From Tunisia to Jordan, young Islamic activists are winning majorities in local student associations, trade unions and municipal councils, and mosques are so overflowing in Egypt that the faithful are setting up prayers in basements, back rooms and sidewalks.

This resurgence is little understood in the West, whose images of Islam spring from the 1979 Iranian revolution and its angry crowds chanting "Death to America," or later from Lebanon, where a generation of Islamic militants dealt death and terror to Westerners who ventured near the heart of Lebanon's civil war.

Indeed, it is Islam's historic association with the sword that probably makes some Westerners shudder when they see the words "There is no God but God, and Mohammed is his prophet" emblazoned next to a thrusting blade on the Saudi flag--yet remain indifferent to the words "In God We Trust" on the back of a dollar.

Many Stereotypes

The association of Islam with warring Arab tribesmen, the founders of Islam, is only one of many misconceptions at work today. Arabs in the 1990s are increasingly a minority in the 75-nation "House of Islam," whose largest centers are in Indonesia, Pakistan, Bangladesh, India and the former Soviet republics of Central Asia. One-fifth of the world's population, spread across 11,000 miles from western Africa to Southeast Asia, proclaim Mohammed as the last prophet of the heavenly religions.

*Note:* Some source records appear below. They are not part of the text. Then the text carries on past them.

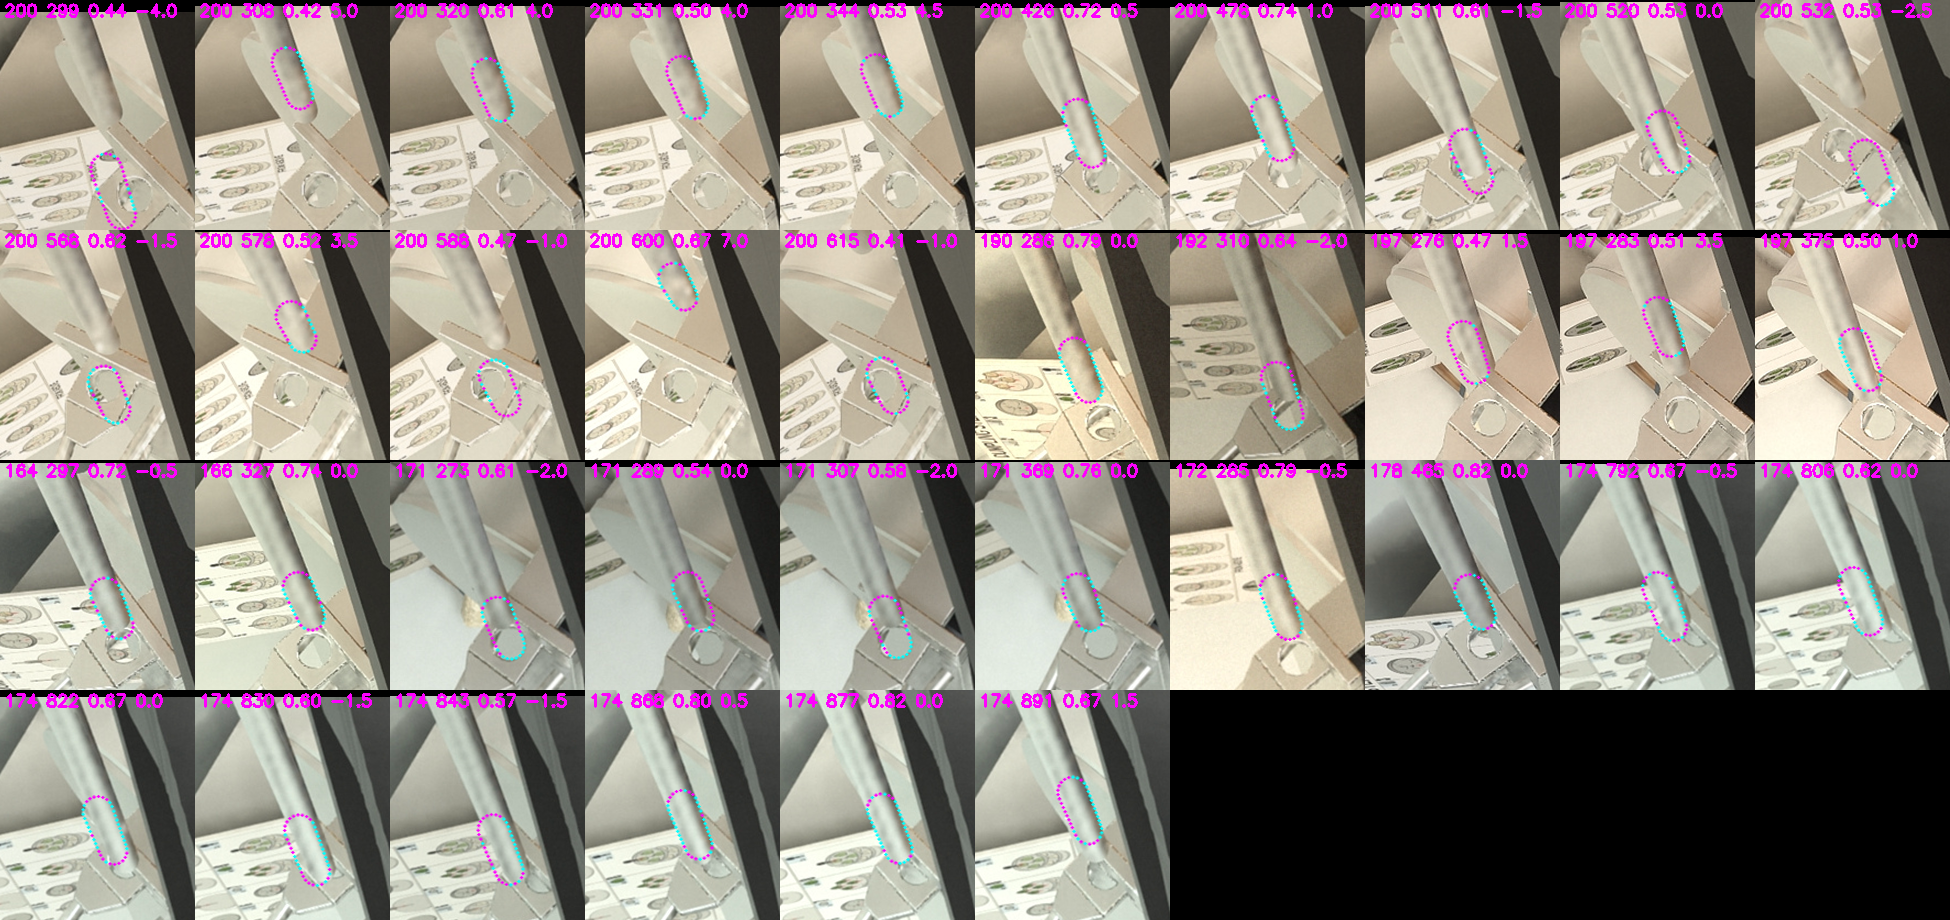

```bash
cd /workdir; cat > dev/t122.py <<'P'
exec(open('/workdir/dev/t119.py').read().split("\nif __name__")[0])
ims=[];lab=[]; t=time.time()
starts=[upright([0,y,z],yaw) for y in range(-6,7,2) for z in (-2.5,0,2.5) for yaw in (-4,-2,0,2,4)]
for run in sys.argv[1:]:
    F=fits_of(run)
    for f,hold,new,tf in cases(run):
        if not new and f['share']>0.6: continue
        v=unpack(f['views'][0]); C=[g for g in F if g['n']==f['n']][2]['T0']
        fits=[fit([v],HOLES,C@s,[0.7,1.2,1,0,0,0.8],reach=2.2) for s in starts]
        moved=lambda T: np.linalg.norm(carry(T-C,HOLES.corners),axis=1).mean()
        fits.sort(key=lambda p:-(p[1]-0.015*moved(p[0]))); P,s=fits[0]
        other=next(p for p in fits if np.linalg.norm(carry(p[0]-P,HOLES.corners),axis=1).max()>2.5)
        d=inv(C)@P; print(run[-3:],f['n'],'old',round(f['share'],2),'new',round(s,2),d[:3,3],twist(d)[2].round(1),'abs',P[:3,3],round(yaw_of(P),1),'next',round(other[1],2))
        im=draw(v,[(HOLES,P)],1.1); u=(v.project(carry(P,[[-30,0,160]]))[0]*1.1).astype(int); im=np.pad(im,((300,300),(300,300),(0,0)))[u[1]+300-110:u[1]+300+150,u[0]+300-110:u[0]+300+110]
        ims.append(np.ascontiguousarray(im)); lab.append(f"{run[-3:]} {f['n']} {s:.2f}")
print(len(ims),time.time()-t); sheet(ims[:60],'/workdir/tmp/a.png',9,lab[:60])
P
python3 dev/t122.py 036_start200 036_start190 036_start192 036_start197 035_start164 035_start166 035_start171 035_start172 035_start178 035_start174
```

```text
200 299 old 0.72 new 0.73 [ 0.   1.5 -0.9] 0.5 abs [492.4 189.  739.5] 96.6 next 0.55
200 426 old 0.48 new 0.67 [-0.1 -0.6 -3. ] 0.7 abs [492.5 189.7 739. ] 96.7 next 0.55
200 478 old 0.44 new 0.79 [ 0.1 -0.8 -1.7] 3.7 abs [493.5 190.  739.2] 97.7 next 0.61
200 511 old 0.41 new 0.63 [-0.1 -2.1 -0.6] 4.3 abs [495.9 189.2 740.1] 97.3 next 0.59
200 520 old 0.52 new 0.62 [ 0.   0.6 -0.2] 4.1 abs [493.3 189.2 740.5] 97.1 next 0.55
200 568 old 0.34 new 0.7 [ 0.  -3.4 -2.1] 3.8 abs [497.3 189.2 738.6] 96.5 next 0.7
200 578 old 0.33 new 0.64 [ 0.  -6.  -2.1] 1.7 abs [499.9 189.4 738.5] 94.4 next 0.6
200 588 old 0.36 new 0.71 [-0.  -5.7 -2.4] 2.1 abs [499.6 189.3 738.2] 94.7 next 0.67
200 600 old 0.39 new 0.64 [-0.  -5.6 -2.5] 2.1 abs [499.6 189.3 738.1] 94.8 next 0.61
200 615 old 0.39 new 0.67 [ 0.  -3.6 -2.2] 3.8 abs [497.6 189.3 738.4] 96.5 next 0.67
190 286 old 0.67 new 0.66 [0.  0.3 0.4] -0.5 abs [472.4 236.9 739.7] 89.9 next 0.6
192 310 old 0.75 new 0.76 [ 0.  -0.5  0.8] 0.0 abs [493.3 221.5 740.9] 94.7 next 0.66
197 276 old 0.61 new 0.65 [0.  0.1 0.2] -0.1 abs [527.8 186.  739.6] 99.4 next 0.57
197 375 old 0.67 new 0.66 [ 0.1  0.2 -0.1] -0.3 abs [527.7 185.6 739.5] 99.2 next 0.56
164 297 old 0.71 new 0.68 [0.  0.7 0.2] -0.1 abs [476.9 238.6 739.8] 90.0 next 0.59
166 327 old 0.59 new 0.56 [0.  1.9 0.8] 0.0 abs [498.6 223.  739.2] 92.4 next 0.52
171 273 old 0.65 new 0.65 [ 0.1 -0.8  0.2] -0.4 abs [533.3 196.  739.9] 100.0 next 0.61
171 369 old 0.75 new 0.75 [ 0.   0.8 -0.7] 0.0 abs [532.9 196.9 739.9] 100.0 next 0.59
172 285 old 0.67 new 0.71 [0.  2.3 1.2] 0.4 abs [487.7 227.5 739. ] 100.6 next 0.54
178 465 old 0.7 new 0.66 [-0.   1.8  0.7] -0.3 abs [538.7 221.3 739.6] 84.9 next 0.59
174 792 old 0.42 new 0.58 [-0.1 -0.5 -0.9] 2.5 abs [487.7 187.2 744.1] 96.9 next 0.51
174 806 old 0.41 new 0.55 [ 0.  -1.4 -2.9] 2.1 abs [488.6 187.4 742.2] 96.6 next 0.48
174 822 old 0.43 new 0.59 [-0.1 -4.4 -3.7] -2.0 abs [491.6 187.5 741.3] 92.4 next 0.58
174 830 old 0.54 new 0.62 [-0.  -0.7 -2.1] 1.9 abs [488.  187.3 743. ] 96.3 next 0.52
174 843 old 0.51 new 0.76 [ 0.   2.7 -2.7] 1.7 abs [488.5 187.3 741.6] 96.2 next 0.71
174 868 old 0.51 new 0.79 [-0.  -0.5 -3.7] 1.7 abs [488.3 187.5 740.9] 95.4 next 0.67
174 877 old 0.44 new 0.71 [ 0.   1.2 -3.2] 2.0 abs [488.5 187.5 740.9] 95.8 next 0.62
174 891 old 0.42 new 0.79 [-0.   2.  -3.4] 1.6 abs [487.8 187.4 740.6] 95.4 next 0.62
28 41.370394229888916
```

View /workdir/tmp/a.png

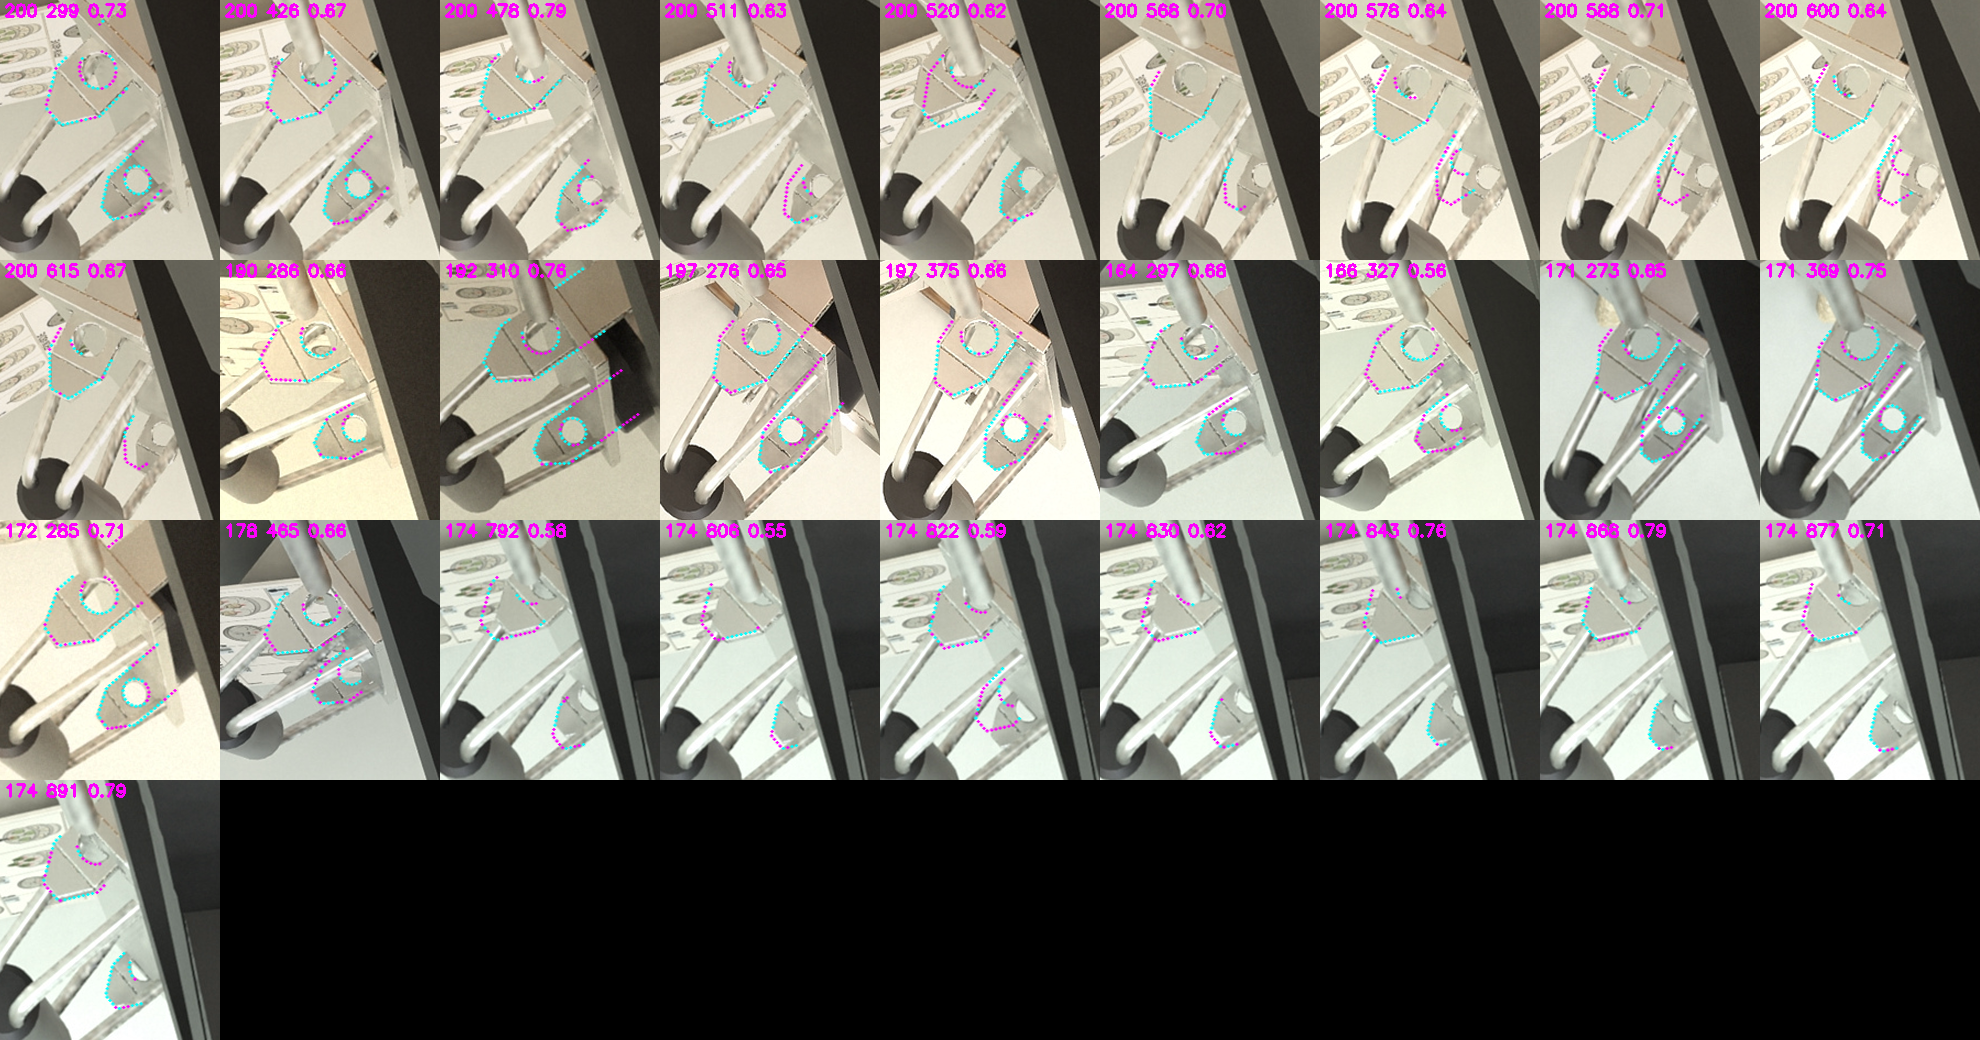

There are other myths and stereotypes:

* That Islam is "barbarous" because in its strictest form it advocates such punishments as beheading, amputations and stoning for crimes. In fact, only Saudi Arabia, Iran and occasionally Sudan practice these Hudood punishments, and the matter-of-fact beheadings in front of Riyadh's Grand Mosque, complete with a plastic sheet laid out on the tile and a waiting ambulance, are hardly more barbaric than the electric chair. Most citizens, from taxi drivers to university professors, applaud them and point out to critics the difference between Riyadh's crime rate and New York's.

* That the dour face of Iran's Ayatollah Ruhollah Khomeini, pronouncing death on apostates, represents the bulk of the Islamic clergy. Try Egypt's wise-cracking TV cleric, Sheik Mohammed Sharawi, who sits cross-legged on the floor each Friday night and cheerfully interprets the Koran for millions of viewers.